В пророки он попал 12 июня 1989 года. В тот день вышел шестой номер журнала «Искусство кино» с повестью «Невозвращенец». Произведение нашумело в СССР, а также, будучи переведенным на различные языки, еще в двадцати с чем-то странах. После чего слово в слово сбылись раскиданные по тексту повести предсказания Кабакова: саперными лопатками разогнали демонстрацию, перестройка потерпела крах, случился путч, развалился СССР, а на его территории стряслись гражданские войны…
Однажды за обедом в любимой узбекской пельменной Кабакова мы с ним обсудили вклад писателя-пророка в литературу.
– Саша! Как тебе в голову пришел столь странный для восемьдесят девятого года сюжет?
– Это было в восемьдесят восьмом году. Я тогда работал в газете «Гудок» редактором отдела информации. И вот вызывают меня однажды в отдел кадров, а там двое мужчин: один помоложе, другой постарше. Они начали меня вербовать. Всё. С этого места читай «Невозвращенца».
– То есть это репортаж?
– Фактически – репортаж. Я там даже сохранил имена-отчества этих людей, только поменял их крест-накрест. И портретное сходство сохранил. Один такой пухлый, молодой, а другой худой, этакий человек с плаката, с чеканным лицом. Они потом еще несколько раз приглашали меня на встречи – в гостиницу «Интурист», в «Центральную», где у них были служебные номера. Это все у меня там описано с небольшим гротеском, с очень небольшим преувеличением.
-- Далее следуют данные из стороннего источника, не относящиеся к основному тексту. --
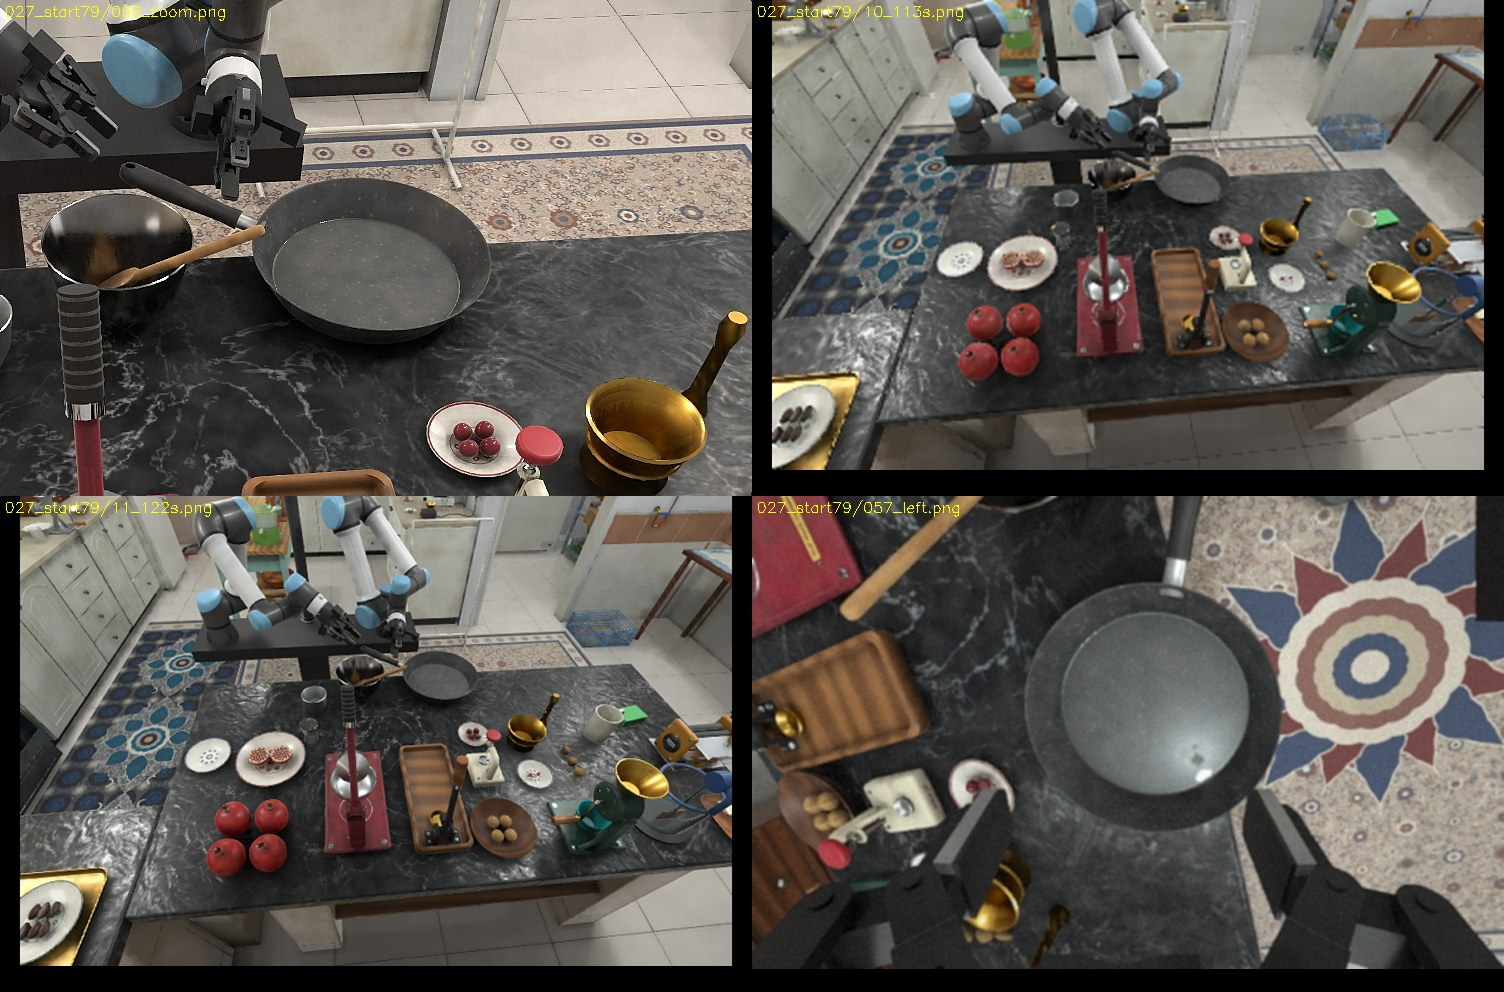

Ну, одежда их превращается в форму НКВД… А то, что они в книге несли чушь, – так они и в жизни несли чушь. Они объясняли, что если я советский человек, то должен иметь совесть. Напомнили мне, что я ездил за границу, встречался там с нашими эмигрантами, что у меня есть знакомая датская журналистка, так вот она работает на спецслужбы… Мы ж, говорят, не призываем тебя стучать на своих, а предлагаем выполнить долг патриота – помочь разоблачению вражеского агента. Я мямлил, что у меня не получится. Швейком прикидывался.
– А эта датчанка, она действительно работала на спецслужбы?
– Меня это не интересовало. А если б действительно работала, то мне оставалось только молча пожать ей руку. Ведь я же был противник существовавшего в этой стране строя. И все, что его подрывало, было мне близко, я это приветствовал. Потом тот строй рухнул…
– А было страшно, что на тебя наехал Комитет?
– Мне было действительно не по себе. Они меня пытались запугать. Я даже помню, советовался с отцом…
– Полковником ракетных войск Абрамом Кабаковым…
– Да. К тому времени давно уже отставным. Отец сказал: «Кончай с ними играться. Это не те люди, с которыми можно играть. Нет – значит, говори им “нет”. Всё». Я послушал его и сказал тем нет. Тем более что свой интерес к их методам работы я удовлетворил. Удовлетворил, значит, и уехал в отпуск – писать про них эту повесть. О чем их честно предупредил перед отъездом.
Эта повесть была мне нужна по двум причинам. Во-первых, я не читал в русской советской литературе ни единого художественного описания процесса вербовки.